Précisément pour les actes qui ont été commis pendant la guerre, il peut être difficile de décider si l’illégalité et l’illégitimité des actes étaient connues. En temps de paix chacun sait qu’il n’a pas le droit de tuer son prochain et que la propriété est inviolable. Mais en temps de guerre ces actes sont en partie licites. Le soldat peut tuer l’ennemi. L’appropriation de biens étrangers est permise dans des conditions déterminées. L’individu qui commet l’infraction, ainsi que les membres n’ont donc, pour les actes qui ont été commis en temps de guerre, conscience de leur caractère illégal que s’ils connaissent les limites posées par le Droit.

En ce qui concerne les organisations, il est particulièrement nécessaire de procéder à un examen très strict, car il s’agit, pour la plus grande partie de leurs membres, de personnes n’ayant aucune connaissance de la loi ni des limites du Droit des gens.

Je crois que c’est aussi l’opinion de M. le Procureur Général américain qui dans son exposé fondamental du 20 novembre 1945 a déclaré qu’un soldat commandé pour un peloton d’exécution ne peut pas faire une enquête sur la légalité de l’exécution.

En examinant si les membres avaient connaissance de l’illégalité et de l’illégitimité des actes considérés, il ne faut pas commettre l’erreur de supposer que de simples membres de l’organisation aient pu avoir à cette époque les connaissances que nous avons acquises maintenant, au cours de ce Procès, en étudiant les documents des archives secrètes.

C’est précisément dans la procédure contre le SD qu’on a présenté une grande quantité de lettres secrètes, de documents et de dispositions qui ne concernaient que l’activité interne de services isolés. Le contenu de ces lettres indique évidemment qu’elles n’étaient pas adressées à tous les membres, mais seulement à un petit cercle bien déterminé. A ce sujet, je ne donnerai comme exemple que le document L-180 bien connu, le rapport de Stahlecker sur l’activité de l’Einsatzgruppe A.
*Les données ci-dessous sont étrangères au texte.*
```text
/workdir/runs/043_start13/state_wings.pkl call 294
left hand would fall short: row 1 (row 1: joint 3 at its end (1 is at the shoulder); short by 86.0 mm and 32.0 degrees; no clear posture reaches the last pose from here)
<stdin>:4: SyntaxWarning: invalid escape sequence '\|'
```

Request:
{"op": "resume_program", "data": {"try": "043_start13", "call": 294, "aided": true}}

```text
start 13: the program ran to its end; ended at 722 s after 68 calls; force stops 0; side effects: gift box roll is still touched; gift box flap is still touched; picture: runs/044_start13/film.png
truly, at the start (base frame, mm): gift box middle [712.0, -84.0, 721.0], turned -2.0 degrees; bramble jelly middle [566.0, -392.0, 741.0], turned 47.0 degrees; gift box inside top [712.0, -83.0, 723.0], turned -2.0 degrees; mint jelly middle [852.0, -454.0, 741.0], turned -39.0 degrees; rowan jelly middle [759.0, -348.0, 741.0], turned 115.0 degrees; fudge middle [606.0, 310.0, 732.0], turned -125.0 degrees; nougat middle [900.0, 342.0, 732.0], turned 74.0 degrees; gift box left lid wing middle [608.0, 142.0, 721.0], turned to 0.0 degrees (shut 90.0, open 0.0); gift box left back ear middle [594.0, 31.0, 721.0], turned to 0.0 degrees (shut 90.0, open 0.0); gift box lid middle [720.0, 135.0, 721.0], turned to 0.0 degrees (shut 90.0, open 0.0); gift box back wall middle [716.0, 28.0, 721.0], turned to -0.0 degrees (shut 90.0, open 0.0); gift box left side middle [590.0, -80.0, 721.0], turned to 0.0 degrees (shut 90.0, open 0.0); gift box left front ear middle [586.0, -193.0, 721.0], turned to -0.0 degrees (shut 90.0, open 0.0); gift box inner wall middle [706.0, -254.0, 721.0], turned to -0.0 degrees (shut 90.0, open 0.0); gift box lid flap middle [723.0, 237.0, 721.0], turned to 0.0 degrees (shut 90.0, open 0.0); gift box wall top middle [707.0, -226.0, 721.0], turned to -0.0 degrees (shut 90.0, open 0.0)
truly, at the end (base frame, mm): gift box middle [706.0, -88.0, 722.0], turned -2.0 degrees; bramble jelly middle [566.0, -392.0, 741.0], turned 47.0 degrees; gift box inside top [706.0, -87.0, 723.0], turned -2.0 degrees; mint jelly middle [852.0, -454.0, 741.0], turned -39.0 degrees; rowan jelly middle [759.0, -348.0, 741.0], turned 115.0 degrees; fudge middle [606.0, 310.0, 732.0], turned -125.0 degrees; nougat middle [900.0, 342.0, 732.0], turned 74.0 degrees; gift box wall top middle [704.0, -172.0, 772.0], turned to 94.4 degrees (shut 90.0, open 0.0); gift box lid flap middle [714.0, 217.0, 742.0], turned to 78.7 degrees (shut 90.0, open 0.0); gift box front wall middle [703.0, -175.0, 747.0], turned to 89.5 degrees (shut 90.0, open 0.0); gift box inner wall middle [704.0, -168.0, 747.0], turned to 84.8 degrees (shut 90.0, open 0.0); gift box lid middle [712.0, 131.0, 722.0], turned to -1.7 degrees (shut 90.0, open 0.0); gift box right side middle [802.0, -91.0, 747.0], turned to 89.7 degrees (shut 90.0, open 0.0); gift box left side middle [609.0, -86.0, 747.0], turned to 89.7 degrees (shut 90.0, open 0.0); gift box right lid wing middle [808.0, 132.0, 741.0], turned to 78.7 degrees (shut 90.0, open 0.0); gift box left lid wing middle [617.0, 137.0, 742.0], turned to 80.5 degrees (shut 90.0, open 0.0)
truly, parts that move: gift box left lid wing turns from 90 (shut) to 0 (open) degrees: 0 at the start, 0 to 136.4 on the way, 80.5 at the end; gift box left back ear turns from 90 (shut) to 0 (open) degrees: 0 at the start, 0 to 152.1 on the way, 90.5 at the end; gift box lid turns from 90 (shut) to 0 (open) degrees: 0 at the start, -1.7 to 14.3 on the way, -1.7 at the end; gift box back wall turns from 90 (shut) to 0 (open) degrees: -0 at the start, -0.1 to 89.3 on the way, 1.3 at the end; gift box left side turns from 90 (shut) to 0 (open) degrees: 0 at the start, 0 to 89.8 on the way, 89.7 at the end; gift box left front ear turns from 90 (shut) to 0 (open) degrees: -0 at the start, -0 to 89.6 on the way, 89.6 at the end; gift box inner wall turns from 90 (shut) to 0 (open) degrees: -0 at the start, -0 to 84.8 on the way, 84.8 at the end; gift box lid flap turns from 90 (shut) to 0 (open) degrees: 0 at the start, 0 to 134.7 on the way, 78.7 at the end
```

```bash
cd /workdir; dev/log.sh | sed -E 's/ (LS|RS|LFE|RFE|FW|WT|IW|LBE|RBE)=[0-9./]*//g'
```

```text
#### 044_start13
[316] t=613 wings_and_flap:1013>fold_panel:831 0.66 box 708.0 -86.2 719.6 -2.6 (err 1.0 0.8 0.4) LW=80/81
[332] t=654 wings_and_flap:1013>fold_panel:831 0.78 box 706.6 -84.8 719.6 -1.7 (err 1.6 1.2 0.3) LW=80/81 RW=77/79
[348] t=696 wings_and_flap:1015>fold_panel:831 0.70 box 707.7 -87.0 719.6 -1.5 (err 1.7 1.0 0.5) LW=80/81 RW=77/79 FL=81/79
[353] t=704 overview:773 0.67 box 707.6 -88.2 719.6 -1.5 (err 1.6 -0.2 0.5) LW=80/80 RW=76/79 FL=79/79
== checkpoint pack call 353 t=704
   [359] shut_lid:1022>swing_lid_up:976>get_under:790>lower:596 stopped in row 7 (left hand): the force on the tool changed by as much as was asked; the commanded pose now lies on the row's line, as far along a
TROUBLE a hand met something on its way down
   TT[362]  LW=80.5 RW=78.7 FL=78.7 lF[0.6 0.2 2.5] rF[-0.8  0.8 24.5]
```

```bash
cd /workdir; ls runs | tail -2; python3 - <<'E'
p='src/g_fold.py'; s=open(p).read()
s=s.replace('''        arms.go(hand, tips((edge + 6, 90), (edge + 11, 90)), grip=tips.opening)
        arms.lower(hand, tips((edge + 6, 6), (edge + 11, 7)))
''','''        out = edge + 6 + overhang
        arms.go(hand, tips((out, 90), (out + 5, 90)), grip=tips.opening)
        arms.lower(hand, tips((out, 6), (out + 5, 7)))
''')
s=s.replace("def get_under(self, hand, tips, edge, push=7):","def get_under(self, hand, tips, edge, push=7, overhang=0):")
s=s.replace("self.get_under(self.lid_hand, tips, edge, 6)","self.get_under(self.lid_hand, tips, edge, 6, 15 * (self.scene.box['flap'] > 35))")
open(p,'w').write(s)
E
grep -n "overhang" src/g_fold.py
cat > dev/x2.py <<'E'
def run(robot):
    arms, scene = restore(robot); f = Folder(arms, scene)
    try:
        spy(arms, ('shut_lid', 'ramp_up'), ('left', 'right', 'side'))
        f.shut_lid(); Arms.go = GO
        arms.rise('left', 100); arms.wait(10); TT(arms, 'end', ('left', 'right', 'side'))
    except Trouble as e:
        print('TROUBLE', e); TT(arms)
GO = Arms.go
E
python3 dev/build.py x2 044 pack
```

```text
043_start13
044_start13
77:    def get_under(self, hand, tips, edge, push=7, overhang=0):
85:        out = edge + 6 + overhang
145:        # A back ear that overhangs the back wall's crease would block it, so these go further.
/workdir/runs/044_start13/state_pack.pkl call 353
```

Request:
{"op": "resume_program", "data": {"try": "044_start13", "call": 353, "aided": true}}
On constate donc dès maintenant qu’une grande partie des preuves présentées par le Ministère Public pour la condamnation collective des membres du SD n’atteint pas son but. Les documents eux-mêmes n’apportent pas la preuve que les coupables avaient conscience de l’illégalité d’e leurs actes, car il faudrait pour cela, connaître les circonstances précises de ces actes. De plus il faudrait encore prouver que les membres du SD : a) avaient connaissance de ces actes et, b) savaient que ces actes étaient illégaux ou au moins illégitimes.

Je considère qu’il n’est pas nécessaire que je soulève cette question, dans la seconde partie de mon exposé, à propos de chacune des actions imputées au SD, mais je pense qu’il me suffit de poser le problème d’une façon générale et de laisser le Tribunal examiner les cas particuliers. Cependant, pour aucun des cas. particuliers imputés à charge au SD, ni pour aucun des documents présentés contre lui, le Tribunal...

LE PRÉSIDENT

Ne serait-il pas temps de suspendre l’audience ?

(L’audience sera reprise le 27 août 2946 à 10 heures.)